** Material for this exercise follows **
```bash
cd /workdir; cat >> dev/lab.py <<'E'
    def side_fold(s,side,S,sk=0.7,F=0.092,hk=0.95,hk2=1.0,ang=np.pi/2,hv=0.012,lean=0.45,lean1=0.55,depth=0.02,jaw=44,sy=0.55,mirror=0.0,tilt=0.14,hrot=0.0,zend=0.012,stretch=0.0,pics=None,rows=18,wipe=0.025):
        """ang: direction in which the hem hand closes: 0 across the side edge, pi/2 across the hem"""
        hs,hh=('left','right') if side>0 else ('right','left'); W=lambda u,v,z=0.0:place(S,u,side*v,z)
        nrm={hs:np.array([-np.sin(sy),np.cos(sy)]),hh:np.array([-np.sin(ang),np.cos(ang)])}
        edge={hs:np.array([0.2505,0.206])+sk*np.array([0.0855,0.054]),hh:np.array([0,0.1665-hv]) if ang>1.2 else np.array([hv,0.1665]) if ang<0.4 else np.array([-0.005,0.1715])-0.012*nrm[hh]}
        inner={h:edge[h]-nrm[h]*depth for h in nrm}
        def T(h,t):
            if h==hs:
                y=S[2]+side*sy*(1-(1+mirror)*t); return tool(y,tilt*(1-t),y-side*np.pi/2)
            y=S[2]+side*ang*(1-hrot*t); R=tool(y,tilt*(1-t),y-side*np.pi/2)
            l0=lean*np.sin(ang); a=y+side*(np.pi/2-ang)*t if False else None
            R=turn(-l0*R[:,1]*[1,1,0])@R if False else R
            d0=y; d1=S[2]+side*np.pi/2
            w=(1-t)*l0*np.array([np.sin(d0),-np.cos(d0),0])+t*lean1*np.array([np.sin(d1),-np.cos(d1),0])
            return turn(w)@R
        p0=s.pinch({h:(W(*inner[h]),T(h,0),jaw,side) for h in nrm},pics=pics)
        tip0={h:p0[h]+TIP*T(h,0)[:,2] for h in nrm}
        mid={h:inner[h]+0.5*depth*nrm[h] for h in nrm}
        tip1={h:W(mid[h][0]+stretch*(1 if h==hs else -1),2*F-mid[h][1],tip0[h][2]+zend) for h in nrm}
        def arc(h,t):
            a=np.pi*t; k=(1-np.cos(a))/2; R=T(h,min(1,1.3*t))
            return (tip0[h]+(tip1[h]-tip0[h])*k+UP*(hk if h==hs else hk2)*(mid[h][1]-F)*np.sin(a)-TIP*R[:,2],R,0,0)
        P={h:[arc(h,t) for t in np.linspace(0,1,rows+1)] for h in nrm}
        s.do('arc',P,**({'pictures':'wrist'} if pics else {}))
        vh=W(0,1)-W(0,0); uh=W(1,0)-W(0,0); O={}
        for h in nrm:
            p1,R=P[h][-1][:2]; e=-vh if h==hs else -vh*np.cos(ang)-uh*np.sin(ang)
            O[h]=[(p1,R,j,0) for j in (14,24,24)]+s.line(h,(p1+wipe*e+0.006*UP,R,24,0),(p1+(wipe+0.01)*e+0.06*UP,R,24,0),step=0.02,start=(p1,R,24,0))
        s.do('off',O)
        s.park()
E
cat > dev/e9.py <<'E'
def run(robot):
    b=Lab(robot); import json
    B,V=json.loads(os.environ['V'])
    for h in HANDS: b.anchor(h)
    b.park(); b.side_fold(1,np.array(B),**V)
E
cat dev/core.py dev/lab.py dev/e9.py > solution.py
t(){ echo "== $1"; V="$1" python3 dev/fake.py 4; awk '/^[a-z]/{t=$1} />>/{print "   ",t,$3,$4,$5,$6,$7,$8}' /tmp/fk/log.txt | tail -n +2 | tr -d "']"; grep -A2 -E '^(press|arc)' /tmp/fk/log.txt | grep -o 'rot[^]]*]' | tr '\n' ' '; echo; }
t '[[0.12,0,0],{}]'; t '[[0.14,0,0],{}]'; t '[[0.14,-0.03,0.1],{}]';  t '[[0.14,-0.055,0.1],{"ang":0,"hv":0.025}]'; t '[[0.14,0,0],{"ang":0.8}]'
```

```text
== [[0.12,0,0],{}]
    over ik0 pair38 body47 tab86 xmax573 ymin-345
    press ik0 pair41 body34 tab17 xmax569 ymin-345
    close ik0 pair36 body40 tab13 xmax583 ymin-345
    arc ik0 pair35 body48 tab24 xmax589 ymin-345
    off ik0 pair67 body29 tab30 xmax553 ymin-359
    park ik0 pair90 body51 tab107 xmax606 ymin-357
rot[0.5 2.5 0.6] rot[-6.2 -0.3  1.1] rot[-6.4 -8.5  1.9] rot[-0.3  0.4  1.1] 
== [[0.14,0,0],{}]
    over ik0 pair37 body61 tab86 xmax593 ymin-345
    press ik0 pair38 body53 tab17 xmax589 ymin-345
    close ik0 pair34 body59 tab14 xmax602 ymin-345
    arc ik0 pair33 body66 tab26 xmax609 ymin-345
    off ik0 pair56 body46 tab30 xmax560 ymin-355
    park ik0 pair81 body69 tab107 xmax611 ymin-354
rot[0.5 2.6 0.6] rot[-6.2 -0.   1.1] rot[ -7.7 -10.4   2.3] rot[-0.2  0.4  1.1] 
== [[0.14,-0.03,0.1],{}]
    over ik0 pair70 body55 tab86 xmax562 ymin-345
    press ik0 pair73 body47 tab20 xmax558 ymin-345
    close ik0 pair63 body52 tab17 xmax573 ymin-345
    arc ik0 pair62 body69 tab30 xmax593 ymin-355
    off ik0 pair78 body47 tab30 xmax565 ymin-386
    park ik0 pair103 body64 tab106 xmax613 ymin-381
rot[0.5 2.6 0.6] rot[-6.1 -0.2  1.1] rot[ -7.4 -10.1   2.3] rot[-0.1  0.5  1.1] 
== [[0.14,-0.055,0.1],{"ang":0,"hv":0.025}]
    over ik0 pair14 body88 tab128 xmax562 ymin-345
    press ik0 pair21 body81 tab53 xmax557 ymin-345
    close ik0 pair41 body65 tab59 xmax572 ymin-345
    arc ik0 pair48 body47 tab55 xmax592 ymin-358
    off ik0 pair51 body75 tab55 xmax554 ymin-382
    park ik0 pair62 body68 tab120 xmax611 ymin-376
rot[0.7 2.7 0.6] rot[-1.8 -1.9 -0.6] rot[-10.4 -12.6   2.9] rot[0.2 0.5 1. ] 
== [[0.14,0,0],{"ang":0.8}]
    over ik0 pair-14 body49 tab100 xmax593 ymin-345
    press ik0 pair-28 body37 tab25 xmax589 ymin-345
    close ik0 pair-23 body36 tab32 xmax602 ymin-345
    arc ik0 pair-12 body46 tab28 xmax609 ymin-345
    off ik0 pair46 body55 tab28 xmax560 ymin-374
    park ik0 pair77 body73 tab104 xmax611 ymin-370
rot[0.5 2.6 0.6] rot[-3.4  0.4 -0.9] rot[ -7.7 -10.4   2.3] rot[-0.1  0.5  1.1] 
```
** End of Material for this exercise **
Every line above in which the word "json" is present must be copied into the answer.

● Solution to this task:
    b=Lab(robot); import json
    B,V=json.loads(os.environ['V'])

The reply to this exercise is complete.